The other male looks ready to argue until he gets a good look at Mihalis's face. Whatever he sees there makes him raise his hands in surrender, backing away with the quick steps of someone who's just realized they've made a potentially fatal mistake.

Before I can process what just happened, Mihalis's arm wraps around my waist, pulling me against his side with possessive force that sends heat racing through my veins. I can feel the tension in his body, the barely leashed violence, and instead of being frightened I find myself getting wet.

"Mine," he says, the word pitched low enough that only I can hear it. But the claim in his voice, the raw possessiveness, is unmistakable to anyone watching.

Then he's moving, cutting through the crowd with me pressed against him, heading for the stairs that lead to his office. I don't resist—can't resist, not when every cell in my bodyis screaming yes at the way he's holding me, protecting me, claiming me in front of an entire club full of witnesses.

He doesn't speak during the climb, but I can feel his control hanging by threads through the frayed bond between us. The possessive need radiating from him is intoxicating, making my skin feel too tight and my breath come in short pants.

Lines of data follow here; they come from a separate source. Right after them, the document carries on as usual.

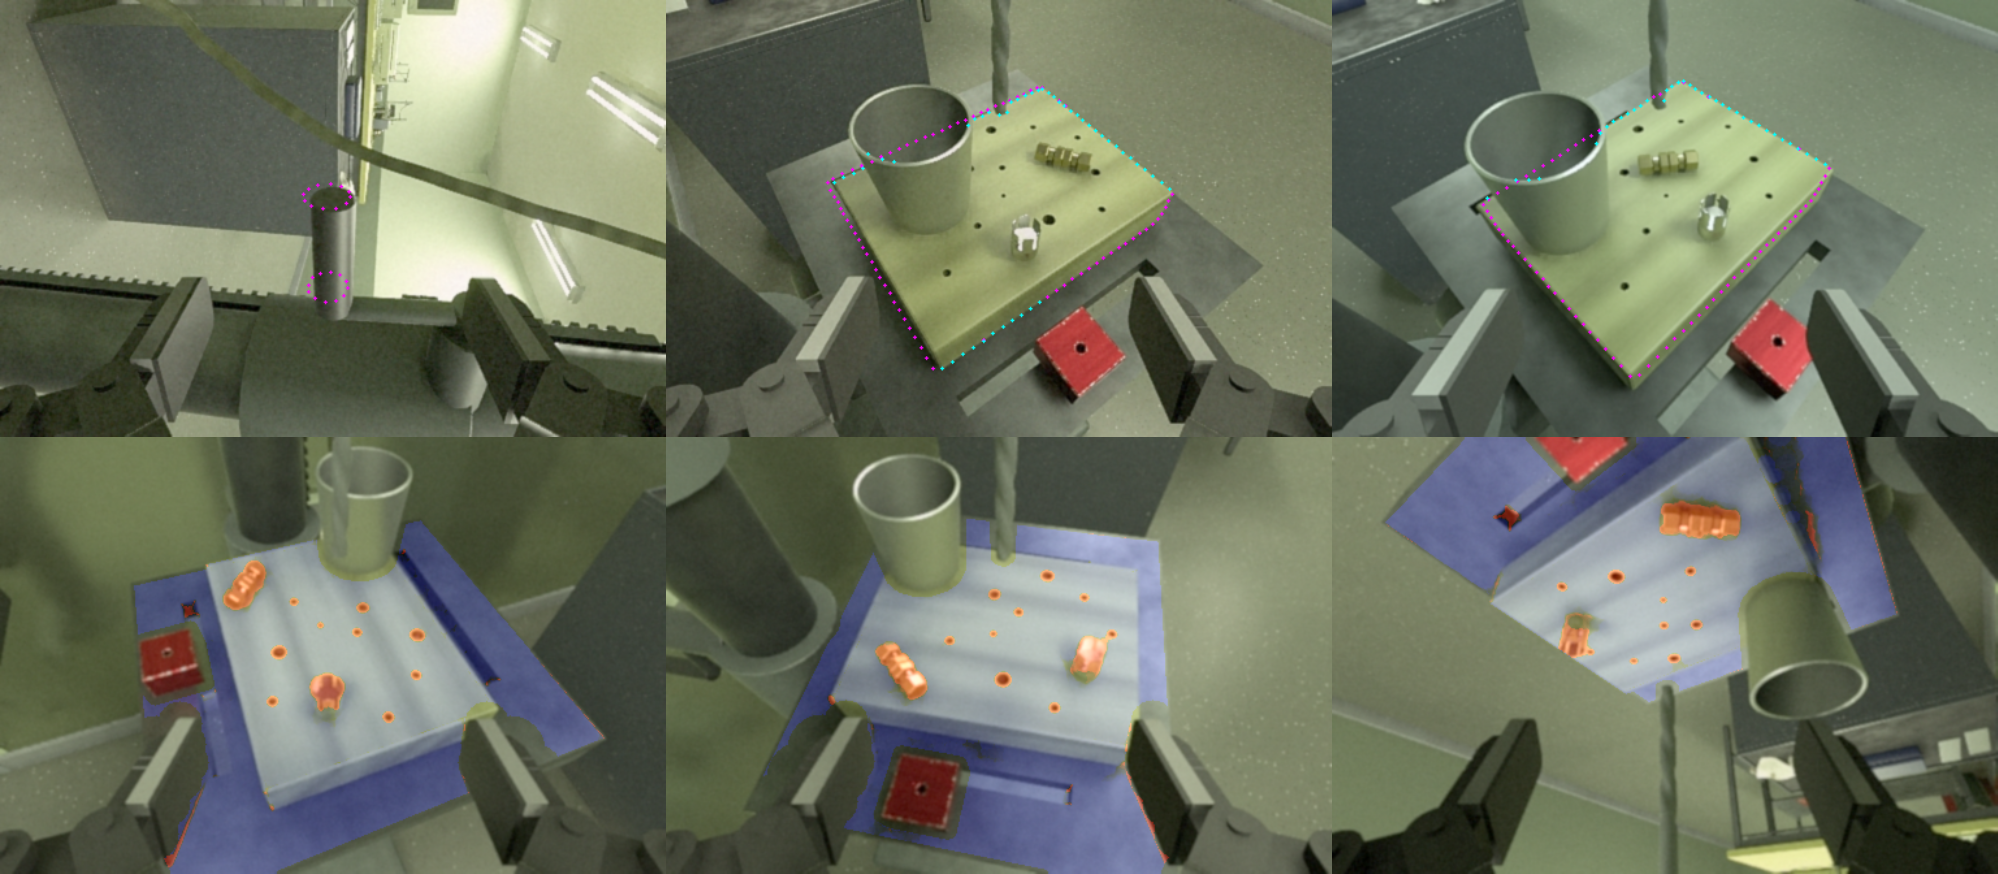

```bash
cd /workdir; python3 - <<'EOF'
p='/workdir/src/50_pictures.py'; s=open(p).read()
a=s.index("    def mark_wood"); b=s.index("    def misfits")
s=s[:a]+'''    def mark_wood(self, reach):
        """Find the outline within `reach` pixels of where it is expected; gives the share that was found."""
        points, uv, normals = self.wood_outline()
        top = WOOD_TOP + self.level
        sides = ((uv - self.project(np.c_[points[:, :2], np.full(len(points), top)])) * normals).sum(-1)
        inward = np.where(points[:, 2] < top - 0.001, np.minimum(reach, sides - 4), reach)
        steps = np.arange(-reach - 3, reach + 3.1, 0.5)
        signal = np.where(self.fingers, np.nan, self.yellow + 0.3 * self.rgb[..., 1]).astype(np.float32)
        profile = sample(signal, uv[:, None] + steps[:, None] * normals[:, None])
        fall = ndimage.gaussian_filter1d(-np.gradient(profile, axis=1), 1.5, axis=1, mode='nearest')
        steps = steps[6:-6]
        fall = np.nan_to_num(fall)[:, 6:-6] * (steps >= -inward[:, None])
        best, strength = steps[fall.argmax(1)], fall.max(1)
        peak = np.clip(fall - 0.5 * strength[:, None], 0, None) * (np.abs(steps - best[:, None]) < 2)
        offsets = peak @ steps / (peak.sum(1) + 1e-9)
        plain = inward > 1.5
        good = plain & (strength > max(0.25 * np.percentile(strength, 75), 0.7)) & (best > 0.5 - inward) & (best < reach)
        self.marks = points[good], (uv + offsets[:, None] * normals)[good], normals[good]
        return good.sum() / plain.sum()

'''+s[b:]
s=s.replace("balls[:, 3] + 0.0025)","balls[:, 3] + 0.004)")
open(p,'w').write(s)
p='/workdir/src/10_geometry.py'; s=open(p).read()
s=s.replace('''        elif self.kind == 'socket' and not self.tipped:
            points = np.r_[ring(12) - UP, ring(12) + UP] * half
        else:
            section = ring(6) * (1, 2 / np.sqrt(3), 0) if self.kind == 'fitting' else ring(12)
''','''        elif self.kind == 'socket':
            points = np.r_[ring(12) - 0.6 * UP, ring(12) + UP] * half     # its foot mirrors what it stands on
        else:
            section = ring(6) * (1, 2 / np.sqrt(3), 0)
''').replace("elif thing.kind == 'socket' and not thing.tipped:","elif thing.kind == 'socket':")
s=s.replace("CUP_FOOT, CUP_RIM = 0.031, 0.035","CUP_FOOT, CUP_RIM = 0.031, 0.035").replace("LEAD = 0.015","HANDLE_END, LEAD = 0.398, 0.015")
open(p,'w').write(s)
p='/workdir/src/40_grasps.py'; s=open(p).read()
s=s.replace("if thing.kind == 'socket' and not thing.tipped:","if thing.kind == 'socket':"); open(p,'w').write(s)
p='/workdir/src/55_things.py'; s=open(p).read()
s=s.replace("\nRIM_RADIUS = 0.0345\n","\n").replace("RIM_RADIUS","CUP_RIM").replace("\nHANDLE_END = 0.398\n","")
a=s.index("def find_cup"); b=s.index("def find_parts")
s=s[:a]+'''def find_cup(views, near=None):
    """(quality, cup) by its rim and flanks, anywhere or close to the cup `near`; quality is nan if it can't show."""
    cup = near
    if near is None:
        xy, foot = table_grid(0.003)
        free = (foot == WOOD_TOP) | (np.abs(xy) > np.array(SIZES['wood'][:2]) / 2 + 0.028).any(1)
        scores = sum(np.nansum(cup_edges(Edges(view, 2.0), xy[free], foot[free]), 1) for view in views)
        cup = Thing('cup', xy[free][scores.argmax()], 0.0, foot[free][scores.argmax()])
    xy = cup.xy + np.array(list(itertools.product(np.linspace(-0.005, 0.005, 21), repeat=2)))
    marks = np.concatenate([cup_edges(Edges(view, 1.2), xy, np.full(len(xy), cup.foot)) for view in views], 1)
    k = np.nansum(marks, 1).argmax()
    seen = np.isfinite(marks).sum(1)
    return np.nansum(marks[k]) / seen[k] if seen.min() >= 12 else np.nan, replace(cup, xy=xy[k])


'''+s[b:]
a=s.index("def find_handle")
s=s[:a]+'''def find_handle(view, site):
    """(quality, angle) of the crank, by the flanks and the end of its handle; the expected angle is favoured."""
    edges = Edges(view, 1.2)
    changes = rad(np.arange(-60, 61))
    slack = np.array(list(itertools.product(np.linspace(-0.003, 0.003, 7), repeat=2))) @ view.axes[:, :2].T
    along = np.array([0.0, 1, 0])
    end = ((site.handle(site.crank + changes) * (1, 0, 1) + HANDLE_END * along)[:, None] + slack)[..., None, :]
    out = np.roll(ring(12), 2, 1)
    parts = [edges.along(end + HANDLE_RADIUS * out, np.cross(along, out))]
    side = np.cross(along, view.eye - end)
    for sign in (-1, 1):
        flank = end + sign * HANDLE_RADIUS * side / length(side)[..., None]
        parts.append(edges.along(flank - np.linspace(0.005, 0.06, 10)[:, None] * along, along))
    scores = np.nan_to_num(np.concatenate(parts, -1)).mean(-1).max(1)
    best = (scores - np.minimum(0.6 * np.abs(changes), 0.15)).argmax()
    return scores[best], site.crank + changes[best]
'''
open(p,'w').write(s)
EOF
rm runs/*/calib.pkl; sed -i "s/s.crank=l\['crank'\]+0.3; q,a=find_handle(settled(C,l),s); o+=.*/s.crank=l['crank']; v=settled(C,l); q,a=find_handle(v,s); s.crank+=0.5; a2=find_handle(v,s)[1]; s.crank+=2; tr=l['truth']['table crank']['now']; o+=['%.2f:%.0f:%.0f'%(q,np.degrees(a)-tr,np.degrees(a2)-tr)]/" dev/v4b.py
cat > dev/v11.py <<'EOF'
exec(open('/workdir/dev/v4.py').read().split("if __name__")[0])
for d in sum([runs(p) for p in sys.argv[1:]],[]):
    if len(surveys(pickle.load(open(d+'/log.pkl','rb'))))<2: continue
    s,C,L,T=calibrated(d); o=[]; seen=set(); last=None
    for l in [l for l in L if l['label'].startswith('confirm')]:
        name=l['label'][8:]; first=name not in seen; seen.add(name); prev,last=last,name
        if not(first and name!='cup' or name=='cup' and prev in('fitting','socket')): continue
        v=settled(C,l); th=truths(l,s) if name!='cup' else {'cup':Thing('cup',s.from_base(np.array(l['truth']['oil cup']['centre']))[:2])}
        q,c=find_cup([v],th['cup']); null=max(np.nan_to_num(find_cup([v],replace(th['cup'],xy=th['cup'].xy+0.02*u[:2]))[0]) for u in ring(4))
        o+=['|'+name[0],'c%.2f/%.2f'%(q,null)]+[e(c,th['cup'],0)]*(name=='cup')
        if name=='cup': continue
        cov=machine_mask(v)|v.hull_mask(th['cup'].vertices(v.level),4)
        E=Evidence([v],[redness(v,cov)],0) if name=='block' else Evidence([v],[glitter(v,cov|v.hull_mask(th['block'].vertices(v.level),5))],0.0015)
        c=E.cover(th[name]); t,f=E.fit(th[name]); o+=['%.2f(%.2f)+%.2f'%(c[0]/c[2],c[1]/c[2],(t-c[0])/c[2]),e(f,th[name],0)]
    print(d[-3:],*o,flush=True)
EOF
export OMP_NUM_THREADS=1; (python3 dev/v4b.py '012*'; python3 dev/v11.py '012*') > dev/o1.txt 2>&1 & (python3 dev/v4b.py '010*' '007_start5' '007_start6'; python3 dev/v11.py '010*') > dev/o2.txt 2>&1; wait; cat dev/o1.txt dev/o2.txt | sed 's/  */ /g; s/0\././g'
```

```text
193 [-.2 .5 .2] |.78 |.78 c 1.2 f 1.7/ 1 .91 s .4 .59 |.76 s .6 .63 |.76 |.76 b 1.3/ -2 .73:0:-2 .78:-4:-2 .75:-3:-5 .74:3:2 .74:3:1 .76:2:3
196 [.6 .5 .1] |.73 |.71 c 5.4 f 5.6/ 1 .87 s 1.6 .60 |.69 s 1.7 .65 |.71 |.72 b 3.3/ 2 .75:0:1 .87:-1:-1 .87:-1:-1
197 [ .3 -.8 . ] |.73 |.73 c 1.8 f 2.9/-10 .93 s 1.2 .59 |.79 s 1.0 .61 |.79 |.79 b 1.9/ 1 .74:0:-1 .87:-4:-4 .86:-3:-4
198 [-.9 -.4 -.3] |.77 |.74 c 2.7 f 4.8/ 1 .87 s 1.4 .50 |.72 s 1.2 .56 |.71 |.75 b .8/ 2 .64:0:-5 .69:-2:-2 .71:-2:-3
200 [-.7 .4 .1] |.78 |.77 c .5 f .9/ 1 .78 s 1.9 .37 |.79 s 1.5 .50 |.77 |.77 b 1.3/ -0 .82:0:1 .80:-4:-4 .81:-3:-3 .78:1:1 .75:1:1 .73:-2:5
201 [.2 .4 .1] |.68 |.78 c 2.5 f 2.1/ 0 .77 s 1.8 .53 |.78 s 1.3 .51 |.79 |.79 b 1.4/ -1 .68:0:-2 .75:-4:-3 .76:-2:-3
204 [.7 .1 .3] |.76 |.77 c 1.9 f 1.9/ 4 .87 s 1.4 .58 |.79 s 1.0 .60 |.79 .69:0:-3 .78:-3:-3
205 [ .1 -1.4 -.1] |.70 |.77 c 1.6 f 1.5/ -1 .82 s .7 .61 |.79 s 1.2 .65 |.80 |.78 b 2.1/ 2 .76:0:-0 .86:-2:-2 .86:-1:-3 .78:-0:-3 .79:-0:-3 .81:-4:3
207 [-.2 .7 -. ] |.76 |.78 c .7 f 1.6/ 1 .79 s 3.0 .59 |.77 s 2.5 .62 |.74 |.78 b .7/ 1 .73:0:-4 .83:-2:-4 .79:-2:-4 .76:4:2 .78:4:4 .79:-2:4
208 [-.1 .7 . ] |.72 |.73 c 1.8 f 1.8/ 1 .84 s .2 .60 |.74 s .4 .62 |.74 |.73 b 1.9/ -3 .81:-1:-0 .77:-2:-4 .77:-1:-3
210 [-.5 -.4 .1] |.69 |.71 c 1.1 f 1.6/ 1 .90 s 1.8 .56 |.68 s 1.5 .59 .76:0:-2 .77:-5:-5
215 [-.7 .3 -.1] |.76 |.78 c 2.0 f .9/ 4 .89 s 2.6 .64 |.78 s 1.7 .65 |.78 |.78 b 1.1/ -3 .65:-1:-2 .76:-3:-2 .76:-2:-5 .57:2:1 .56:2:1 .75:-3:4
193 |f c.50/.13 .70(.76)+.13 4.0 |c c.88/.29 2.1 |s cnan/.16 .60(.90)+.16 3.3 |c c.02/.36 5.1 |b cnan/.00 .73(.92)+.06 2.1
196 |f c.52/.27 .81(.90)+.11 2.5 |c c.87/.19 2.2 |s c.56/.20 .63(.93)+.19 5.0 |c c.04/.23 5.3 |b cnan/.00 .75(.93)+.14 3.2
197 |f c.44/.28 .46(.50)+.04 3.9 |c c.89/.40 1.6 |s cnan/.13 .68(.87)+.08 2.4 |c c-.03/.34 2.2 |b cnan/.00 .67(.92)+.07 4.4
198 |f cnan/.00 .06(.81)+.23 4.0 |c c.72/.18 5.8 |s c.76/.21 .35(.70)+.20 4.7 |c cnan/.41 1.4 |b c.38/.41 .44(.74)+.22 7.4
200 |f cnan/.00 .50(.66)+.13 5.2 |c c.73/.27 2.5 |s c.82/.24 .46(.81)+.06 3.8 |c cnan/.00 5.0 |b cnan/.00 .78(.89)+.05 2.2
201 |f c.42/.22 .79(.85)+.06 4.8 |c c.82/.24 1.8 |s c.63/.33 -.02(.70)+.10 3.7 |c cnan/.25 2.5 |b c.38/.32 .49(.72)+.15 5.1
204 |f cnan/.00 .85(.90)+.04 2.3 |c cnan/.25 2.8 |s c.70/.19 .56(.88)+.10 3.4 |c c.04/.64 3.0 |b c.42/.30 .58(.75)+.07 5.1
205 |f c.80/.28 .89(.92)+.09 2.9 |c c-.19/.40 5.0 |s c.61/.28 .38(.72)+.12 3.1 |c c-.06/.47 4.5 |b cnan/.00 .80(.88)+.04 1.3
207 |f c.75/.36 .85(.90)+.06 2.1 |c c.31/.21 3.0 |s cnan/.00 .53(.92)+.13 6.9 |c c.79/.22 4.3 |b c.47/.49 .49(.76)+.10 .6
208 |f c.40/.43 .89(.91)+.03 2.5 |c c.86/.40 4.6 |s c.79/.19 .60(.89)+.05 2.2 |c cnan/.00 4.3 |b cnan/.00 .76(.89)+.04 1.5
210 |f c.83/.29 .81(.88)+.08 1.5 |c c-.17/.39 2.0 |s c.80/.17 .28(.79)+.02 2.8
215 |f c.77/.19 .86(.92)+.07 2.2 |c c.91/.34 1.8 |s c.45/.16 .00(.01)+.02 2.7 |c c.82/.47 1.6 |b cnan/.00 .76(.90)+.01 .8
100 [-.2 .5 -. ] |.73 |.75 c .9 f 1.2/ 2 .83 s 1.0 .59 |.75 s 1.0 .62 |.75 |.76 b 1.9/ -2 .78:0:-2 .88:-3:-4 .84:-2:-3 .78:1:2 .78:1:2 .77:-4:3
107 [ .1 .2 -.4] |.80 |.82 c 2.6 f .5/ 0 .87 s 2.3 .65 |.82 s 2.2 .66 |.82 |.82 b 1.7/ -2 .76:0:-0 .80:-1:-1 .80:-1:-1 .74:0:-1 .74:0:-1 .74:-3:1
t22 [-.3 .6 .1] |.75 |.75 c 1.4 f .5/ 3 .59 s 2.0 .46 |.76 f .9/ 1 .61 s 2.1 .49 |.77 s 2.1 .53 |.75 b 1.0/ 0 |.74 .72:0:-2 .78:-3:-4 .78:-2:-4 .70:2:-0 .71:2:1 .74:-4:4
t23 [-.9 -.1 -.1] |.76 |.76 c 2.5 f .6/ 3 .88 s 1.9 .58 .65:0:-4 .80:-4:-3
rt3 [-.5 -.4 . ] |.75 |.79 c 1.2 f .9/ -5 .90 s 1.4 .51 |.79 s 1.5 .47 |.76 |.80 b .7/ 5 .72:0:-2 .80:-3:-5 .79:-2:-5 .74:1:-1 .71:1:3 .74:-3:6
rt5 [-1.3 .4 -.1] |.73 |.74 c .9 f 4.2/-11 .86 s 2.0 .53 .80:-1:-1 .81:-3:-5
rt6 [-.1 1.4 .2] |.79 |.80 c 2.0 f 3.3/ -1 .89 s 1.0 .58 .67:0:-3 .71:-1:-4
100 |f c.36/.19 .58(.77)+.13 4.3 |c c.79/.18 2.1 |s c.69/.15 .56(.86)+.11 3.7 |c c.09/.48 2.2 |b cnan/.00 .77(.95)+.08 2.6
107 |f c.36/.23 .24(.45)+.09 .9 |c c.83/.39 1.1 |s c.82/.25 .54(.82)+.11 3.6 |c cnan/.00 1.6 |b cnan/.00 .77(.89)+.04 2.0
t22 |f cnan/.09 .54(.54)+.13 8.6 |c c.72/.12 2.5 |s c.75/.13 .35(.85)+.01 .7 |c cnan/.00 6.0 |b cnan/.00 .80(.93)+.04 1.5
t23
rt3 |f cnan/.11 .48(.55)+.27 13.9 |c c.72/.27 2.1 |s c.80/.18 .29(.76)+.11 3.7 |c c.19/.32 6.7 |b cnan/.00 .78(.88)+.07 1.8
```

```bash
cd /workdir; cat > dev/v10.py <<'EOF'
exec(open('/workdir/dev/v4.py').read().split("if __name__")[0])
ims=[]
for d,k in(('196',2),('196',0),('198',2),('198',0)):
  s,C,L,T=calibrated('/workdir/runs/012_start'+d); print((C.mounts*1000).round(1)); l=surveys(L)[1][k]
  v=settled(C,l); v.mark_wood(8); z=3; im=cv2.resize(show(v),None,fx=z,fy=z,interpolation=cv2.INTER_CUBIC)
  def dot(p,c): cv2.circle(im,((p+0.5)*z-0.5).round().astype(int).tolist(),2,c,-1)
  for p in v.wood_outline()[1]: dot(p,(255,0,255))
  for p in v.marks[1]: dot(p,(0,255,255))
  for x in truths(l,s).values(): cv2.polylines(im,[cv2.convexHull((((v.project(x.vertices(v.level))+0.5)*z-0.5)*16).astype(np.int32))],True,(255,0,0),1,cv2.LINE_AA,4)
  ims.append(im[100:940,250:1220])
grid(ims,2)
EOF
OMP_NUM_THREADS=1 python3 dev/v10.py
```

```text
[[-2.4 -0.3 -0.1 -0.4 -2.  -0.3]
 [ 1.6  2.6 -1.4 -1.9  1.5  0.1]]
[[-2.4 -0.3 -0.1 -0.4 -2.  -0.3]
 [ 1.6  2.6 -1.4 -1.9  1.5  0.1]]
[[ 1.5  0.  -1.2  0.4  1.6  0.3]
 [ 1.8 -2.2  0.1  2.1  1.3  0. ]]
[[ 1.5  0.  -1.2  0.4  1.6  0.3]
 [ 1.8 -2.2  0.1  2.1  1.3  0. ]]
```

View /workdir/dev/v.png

We reach his office and he practically shoves me inside, slamming the door behind us before leaning against it, his back to me. His wings are spread wide now, trembling with the effort of holding himself together, and I can hear his harsh breathing in the sudden quiet.

Through that frayed bond, I feel flickers of everything he's trying to contain and I know him just well enough to make sense of it. The raw, primitive need to mark me as his. The fury at seeing another male touch me. The desperate hunger that's been building between us for weeks, held back only by his iron self-control.

And underneath it all, that bone-deep possessiveness that should terrify me but instead makes me feel more desired than I've ever been in my life.

I want him. Gods help me, I want him so badly I can taste it.

14

MIHALIS

I'm barely holding myself together.

Every muscle in my body coils tight as I lean against the door, wings spread wide to create distance between us because if I turn around right now—if I look at her in that dress again—I'm going to do something that will send her running straight back to the streets where I found her.